富士山すべり台の造形から、当時の世相、造られた背景が見える
――富士山すべり台は名古屋市に集中しているそうですが、いま市内には、いくつあるのですか?
牛田:現存しているのは93基です。過去のデータベースと、名古屋市が発行している公園に関する年報と、自分の実地調査を照らし合わせてみて、この数で間違いないはずです。93基すべてをまわり、この目で確認し、必ずすべっています。同じ形のものがふたつとないので、おもしろいですよ。

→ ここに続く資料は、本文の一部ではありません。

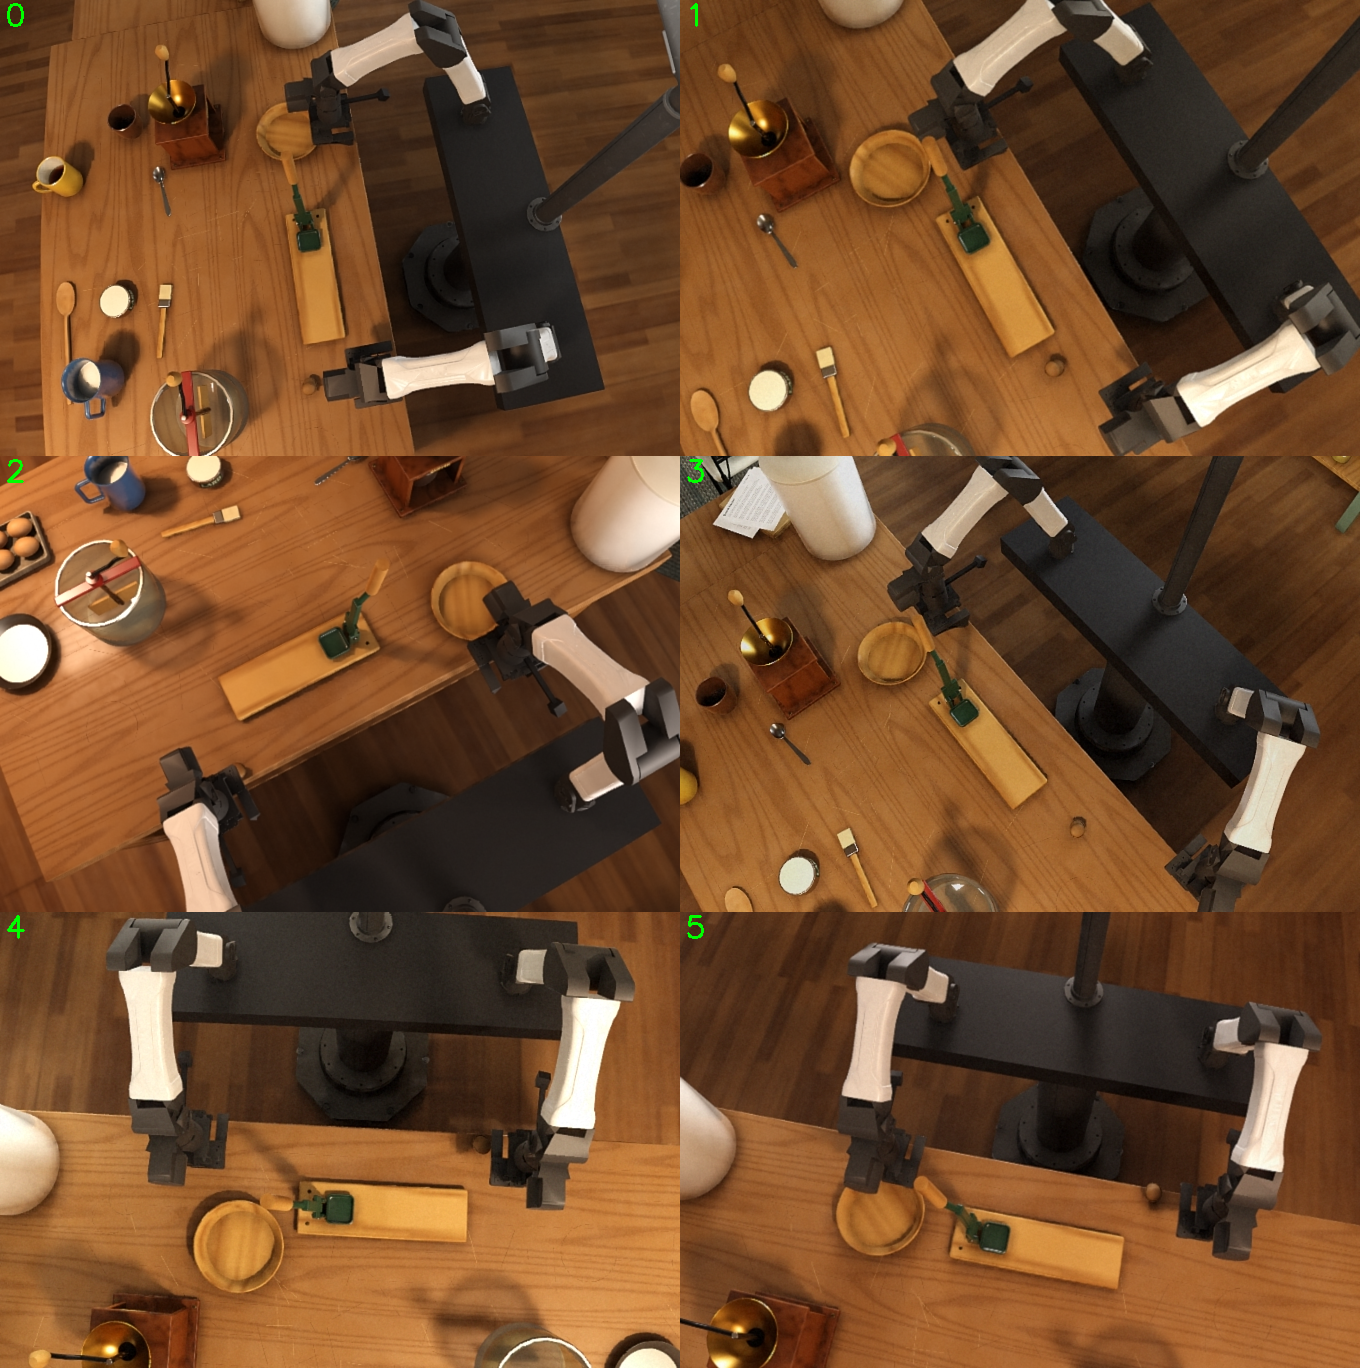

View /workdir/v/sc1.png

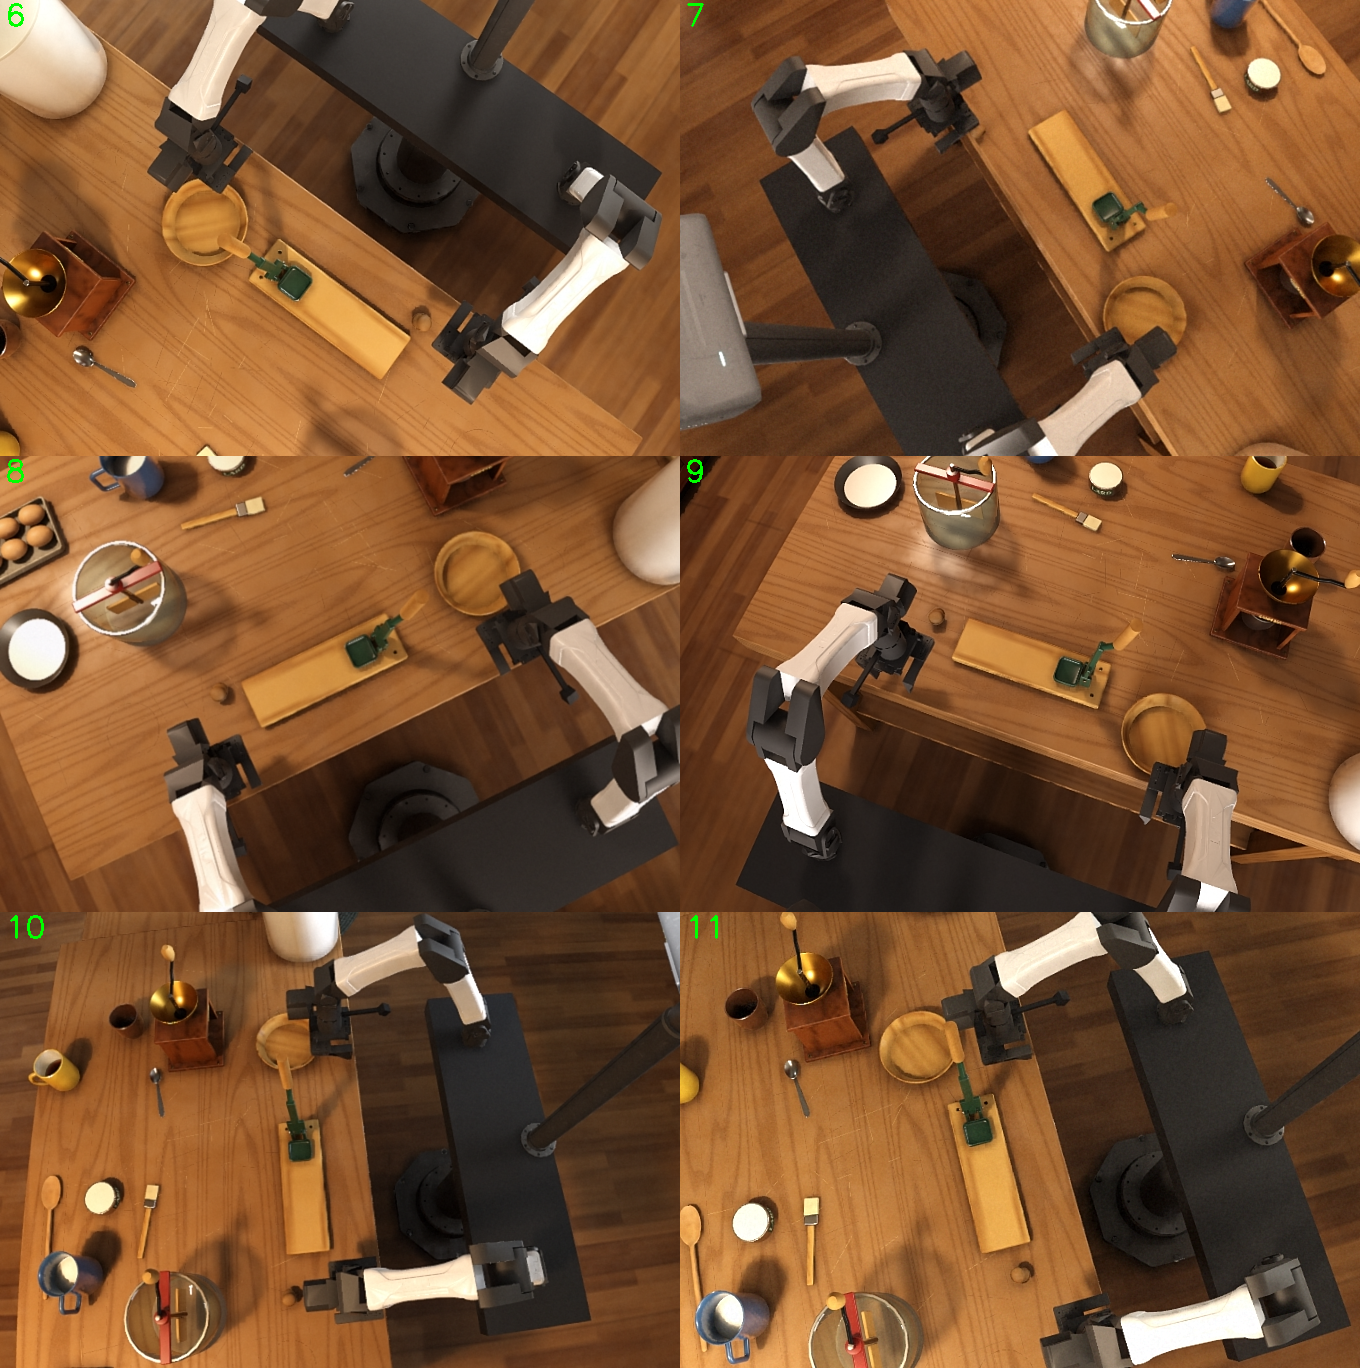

――93基のなかで、特に印象に残っているものは、ありますか?
牛田:中区大須「裏門前公園」の富士山すべり台は、山肌がピンク色で、かわいいです。実はこのすべり台は日本中央競馬会の寄贈なんです。もともと場外馬券場がすぐ近くにあり、当時の航空写真を見ると、路上駐車がものすごかった。中京競馬場の年史を読むと、裁判もあったようです。なので大須へ謝意を込めて寄贈したのではないかと私は推測します。こんなふうに、すべり台が誕生した背景を世相から読み取れることも、富士山観測のおもしろさですね。
――富士山の向こう側に街の歴史が見えるって、とてもドラマチックですね。
牛田:中村区「中村公園」のものも、いいですよ。大きな公園の片隅にあるんです。これ、左右非対称なんです。昭和40年代の区画整理で周囲に新しい街が誕生し、その勢いについてゆくべく、大急ぎで造られたすべり台だと推測します。新しい街の誕生とともに新しい富士山がそびえ、それを新たにやってきた人たちが眺める。いいでしょう。そういう時代の息吹に想いを馳せてしまいますね。
――新居ができた喜びを胸にしながら富士山を見あげる家族の姿までが想像できますね。ところで「名古屋市に現存しているのが93基」ということは、なくなった富士山もあるのですか。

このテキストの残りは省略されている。